O Governo de Mato Grosso do Sul deu início ao processo de licitação para a finalização do novo acesso à região das Moreninhas, com um investimento previsto de até R$ 57.980.488,49. As obras, que começaram em dezembro de 2022, já consumiram aproximadamente R$ 54 milhões na primeira etapa, que incluiu pavimentação, drenagem, recapeamento de asfalto, construção de ciclovias e de uma ponte.
Além dos custos da primeira fase, cerca de R$ 16 milhões foram utilizados para a desapropriação de imóveis ao longo do trajeto da segunda etapa do projeto. Dessa forma, o custo total do novo acesso, que tem como objetivo conectar a região sul de Campo Grande à área central, deve ultrapassar R$ 128 milhões.

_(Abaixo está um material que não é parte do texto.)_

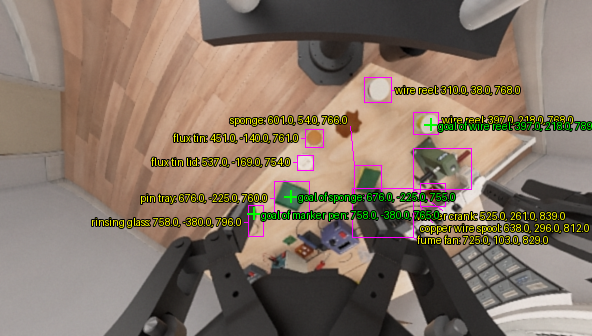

Em 2023, um edital para a segunda fase havia sido lançado, com previsão de investimento de R$ 32 milhões, mas esse valor foi praticamente dobrado. A nova via começará no final da Avenida Rita Vieira, na Avenida Guaicurus, e seguirá por cerca de dez quadras até a Rua Salomão Abdala, na região do Bairro Itamaracá, antes de avançar quase dois quilômetros em uma área desabitada até a Avenida Alto da Serra, nas Moreninhas.
Para a construção da nova avenida, foi necessária a desapropriação total ou parcial de 52 imóveis na área. O Governo do Estado arcou com as indenizações, embora alguns proprietários ainda questionem os valores na Justiça. Na última quinta-feira, a Agência Estadual de Gestão de Empreendimentos (Agesul) firmou um convênio com a prefeitura de Campo Grande, liberando mais R$ 5,59 milhões para cobrir os custos remanescentes das desapropriações.
As propostas das empresas interessadas na segunda etapa deverão ser apresentadas em 20 de julho, e a conclusão das obras está prevista para ocorrer em um prazo de dois anos a partir da assinatura da ordem de serviço. A Construtora Anfer, responsável pela primeira etapa, já executou obras que beneficiarão terrenos ao longo do novo traçado.
O novo acesso às Moreninhas tem como finalidade proporcionar uma alternativa de ligação entre essa região e outras partes da cidade, aliviando o trânsito em avenidas como Guaicurus, Costa e Silva, Gury Marques e Eduardo Elias Zahran. A primeira fase do projeto foi inicialmente licitada por R$ 41,33 milhões, mas com aditivos e inclusão de recapeamento de novas vias, o custo final alcançou quase R$ 54 milhões.